Em toda essa criminosa e dolorosa situação, chamou-me a atenção o envolvimento de uma ONG evangélica. Em uma reportagem publicada na terça-feira (24) pelo O Globo, o jornalista Alvaro Gribel expôs que, sob a gestão de Bolsonaro, foram destinados R$ 6,13 bilhões [mil milhões] ao Programa de Proteção e Recuperação da Saúde Indígena, sendo utilizados R$ 5,44 bilhões [mil milhões]. Foi a ONG evangélica Missão Caiuá que recebeu a maior fatia desse montante, cerca de R$ 872 milhões. Estava previsto que R$ 52 milhões seriam destinados à população Yanomami somente em 2022. Mas, como visto e, inclusive denunciado pela então parlamentar Joênia Wapichanaa, os recursos foram desviados. Segundo a reportagem, outras lideranças indígenas denunciam que o dinheiro foi gasto em contratações de aviões e helicópteros para agentes da ONG Missão Caiuá e para médicos e enfermeiros somente para atendimentos de emergência, quando os problemas de saúde já não podiam mais ser tratados. Além disso, os aviões e helicópteros contratados pertenciam a garimpeiros. Sem plano de prevenção e tratamento da saúde dos Yanomami, a ONG é atualmente responsável por cerca de 64% dos atendimentos em saúde indígena. Não se pode negar, portanto, que um sistema de corrupção envolvendo o governo do ex-Presidente Jair Bolsonaro, garimpeiros e a ONG Missão Caiuá estava em curso, e que sua magnitude foi capaz de promover o genocídio dos Yanomami. Também não é de se duvidar que esses agentes da corrupção tinham por intento lucrar não apenas com a morte de corpos indígenas, mas também com a destruição da alma dos povos originários. O lema da ONG Missão Caiuá “A serviço do índio para a glória de Deus” é no mínimo enganador. Mas o que se pode esperar quando sua missão fundamental, ainda que não a mais verdadeira, é evangelizar e converter indígenas fazendo uso do termo, notoriamente colonizador, “índio” para denominá-los? Ou seria dominá-los?

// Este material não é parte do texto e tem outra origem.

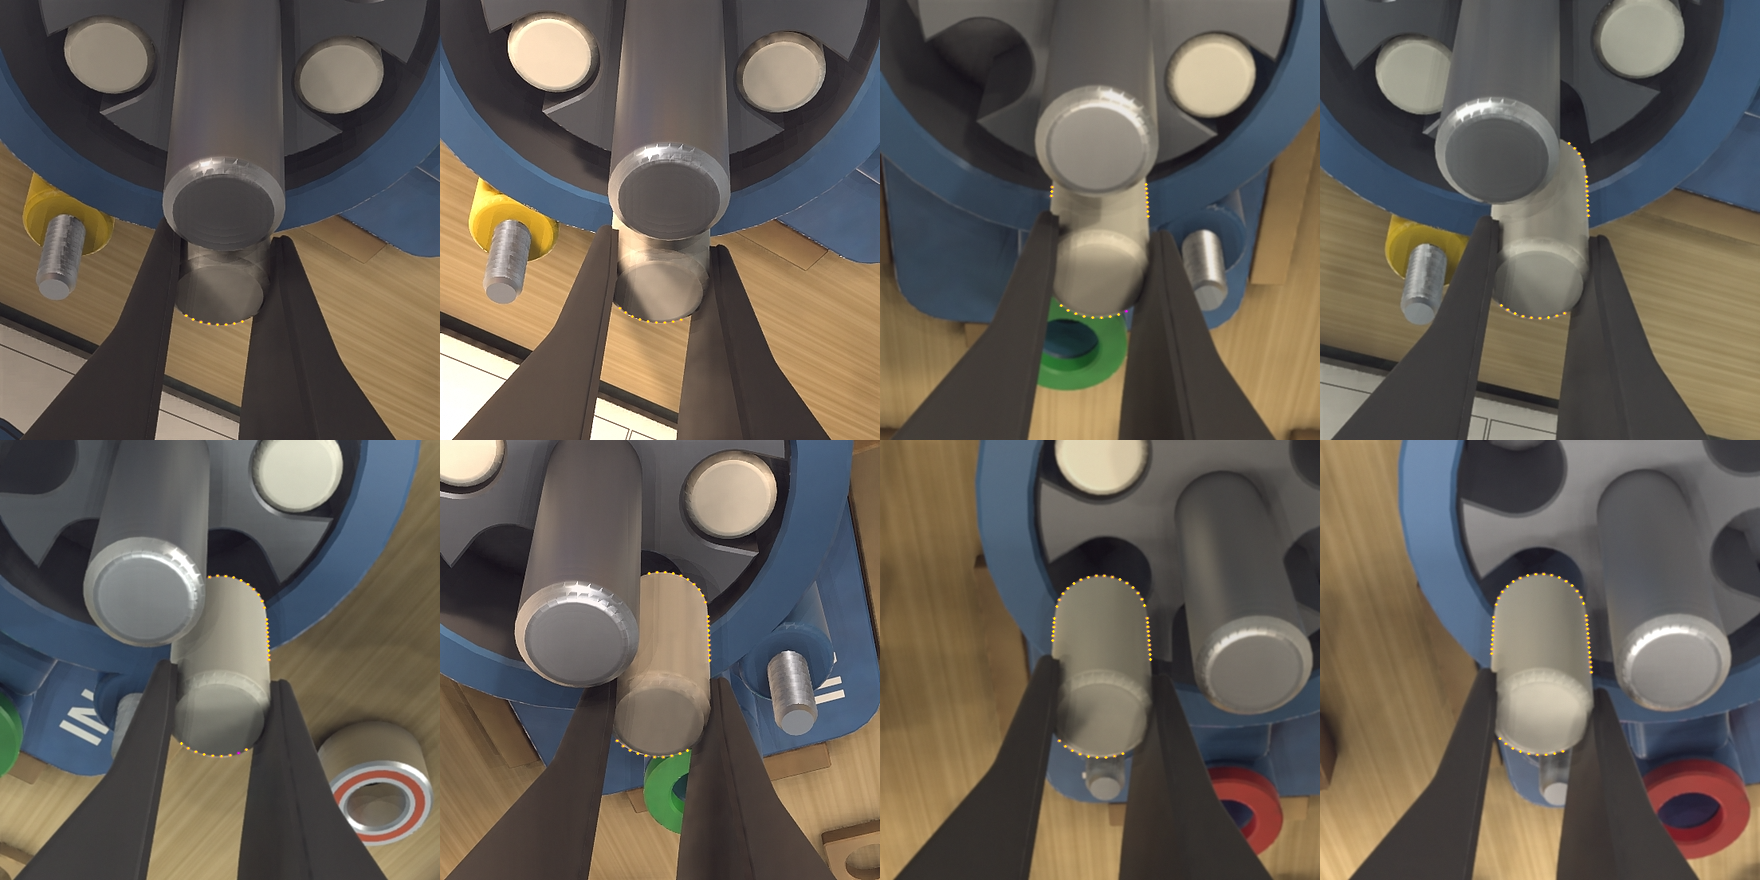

Nota: O ex-Presidente Jair Bolsonaro, desde quando ocupava o cargo de deputado federal, se manifestava de forma contrária à demarcação de terras indígenas. Foram inúmeras as ocasiões em que ele desdenhou e falou, preconceituosamente, sobre os povos originários do Brasil, desde “quase comi um índio uma vez” até “cada vez mais, o índio é um ser humano igual a nós”. Durante uma fala no clube “A Hebraica” do Rio de Janeiro, em 2017, Jair Bolsonaro disse: “Onde tem uma terra indígena, tem uma riqueza embaixo dela. Temos que mudar isso daí. Eu fui num quilombo. O afrodescendente mais leve lá pesava sete arrobas. Não fazem nada! Eu acho que nem pra procriador ele serve mais. Mais de R$ 1 bilhão [mil milhões] por ano é gastado com eles”. Não há dúvidas de que quando assumiu a presidência, Jair Bolsonaro colocou em ação seu projeto criminoso de destruição da população e reservas indígenas.
Maria Angélica Martins é socióloga e mestra em Ciências da Religião pela Pontifícia Universidade Católica de Campinas, Brasil. Pesquisa a relação entre fenómeno religioso e política com ênfase para o protestantismo histórico e o neocalvinismo holandês.